Интересно, что тут кроется? Убежденный фрейдист почти наверняка объявил бы, что Артура и Геранта связывает тайное гомосексуальное влечение, получающее выход в обладании одной и той же женщиной. Но Даркур был не склонен к фрейдовским интерпретациям. В лучшем случае они — угрюмые полуправды; они на удивление мало что объясняют и исцеляют. Они ковыряют то, что Йейтс назвал «затхлой лавкой древностей сердца моего», но не источают Аполлонова света, который Йейтс и многие другие поэты проливают на гноище человеческого сердца. Сэр Вальтер, столь откровенно писавший о своей милой Шарлотте, знал нечто такое, чего не знал несчастливо женатый венский мудрец. «Уз и нитей сочетанье».
Может быть, Артур тоже это знал. Мария устала спорить и явно готова была расплакаться.
— Пойдем, милая. Тебе пора спать, — сказал Артур.
И это окончательно решило вопрос с Милосердием.
4
Все канадцы ждут весны, но Даркур на этот раз ждал с особым нетерпеньем. Он не мог завершить поиски персонажей «Брака в Кане», пока не сошел снег, а в Блэрлогги снежный покров лежал и даже обновлялся вплоть до середины апреля.
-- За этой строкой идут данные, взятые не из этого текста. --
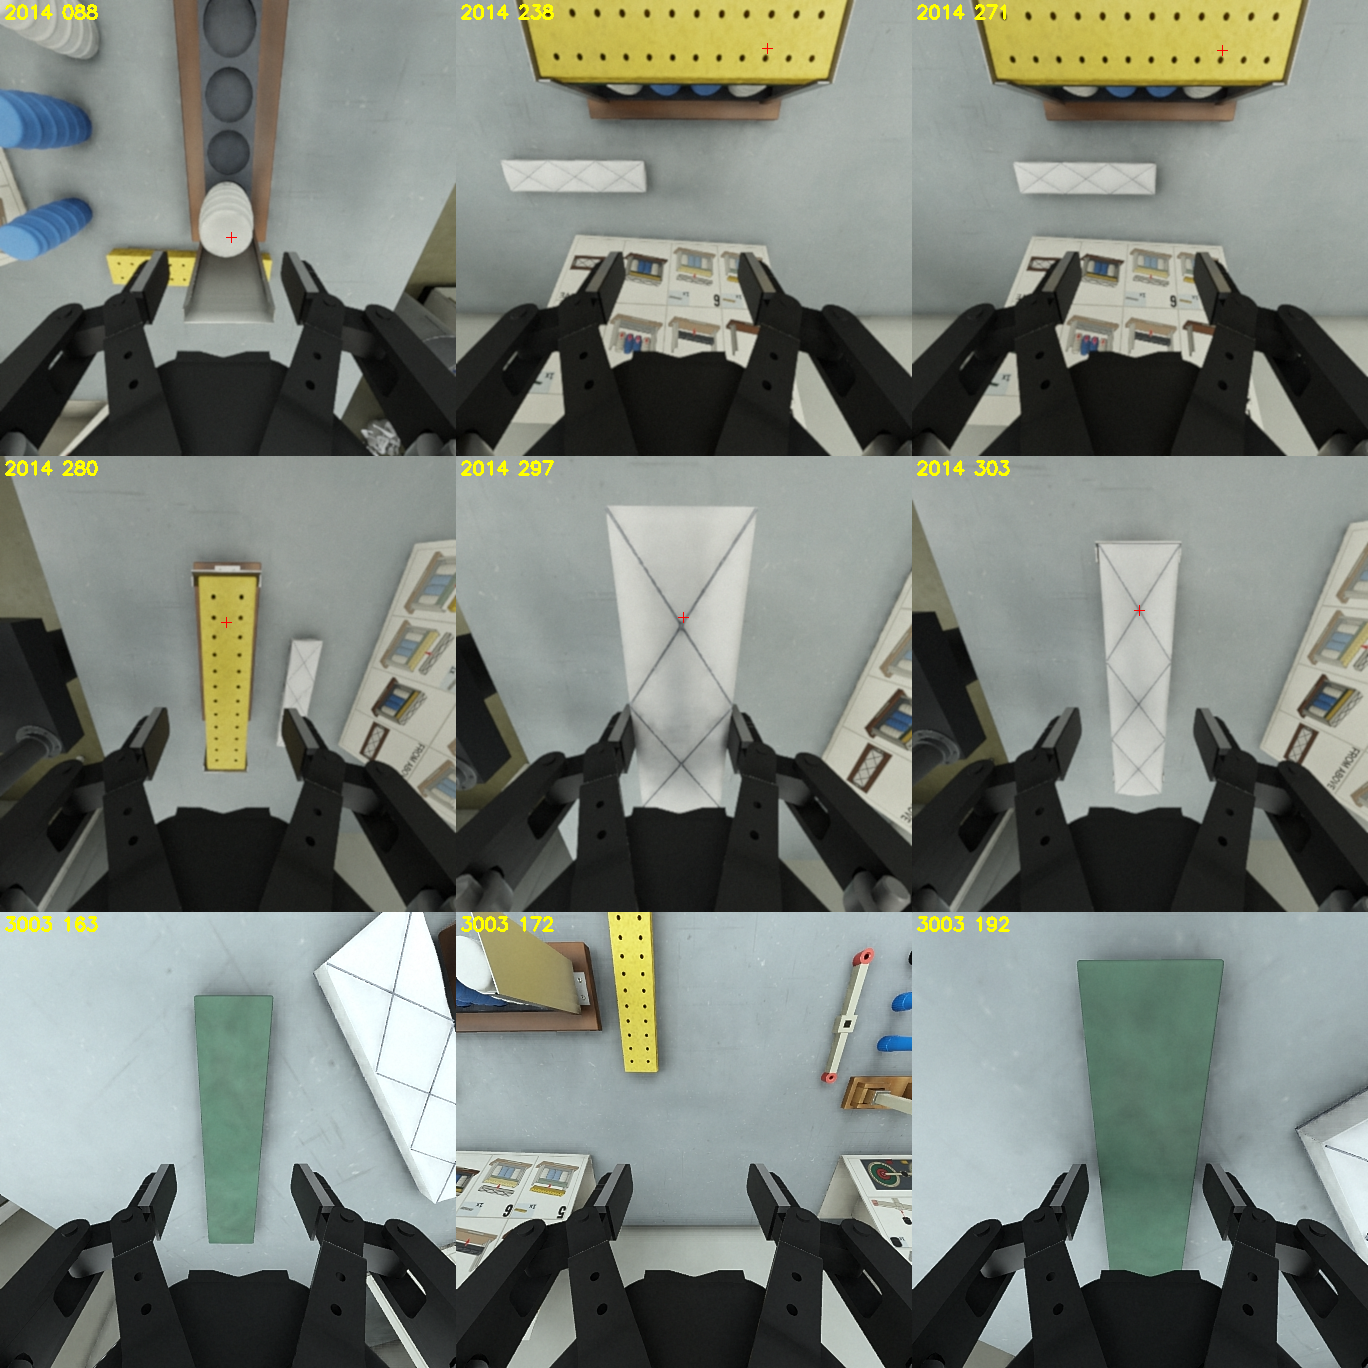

Пока что Даркур проводил долгие часы в библиотеке, просеивая последние остатки бумаг из квартиры Корниша. Точнее, из трех квартир, битком набитых произведениями искусства. Вооружившись плодами своего биографического золотоискательства — сведениями о Корнишах, О’Горманах, Макрори, их чадах и домочадцах, — Даркур смог опознать почти всех персонажей великой картины.
Кое-кого из них «опознавали» и раньше. Даркур вызубрил почти наизусть статью Эйлвина Росса, опубликованную двадцать пять лет назад в «Аполло». Она довершила репутацию Росса как великого искусствоведа и убедила всех, что молодого канадца надо принимать всерьез. Каким, должно быть, хитроумным считал себя Росс, усмотрев параллель между картиной и Аугсбургским соглашением 1548 года между католиками и протестантами. Как убедительно он доказывал, что на картине изображены граф Майнхард из Дюстерштейна со своей графиней, ученый Иоганн Агрикола и Парацельс! Последнее было чрезвычайно знаменательно, так как портретов Парацельса известно крайне мало. И даже веселого карлика Росс опознал совершенно точно, ибо не сомневался, что он — «Дурачок Гензель», который, без сомнения, был не кем иным, как знаменитым карликом-шутом в услужении у банкирской семьи Фуггеров. Такая романтичная история тронула бы и сердце сэра Вальтера Скотта. Но Даркур теперь знал, что все это чушь и чепуха.
94
Скотт В. Песнь последнего менестреля. Песнь V, строфа 13. Пер. Вс. Рождественского.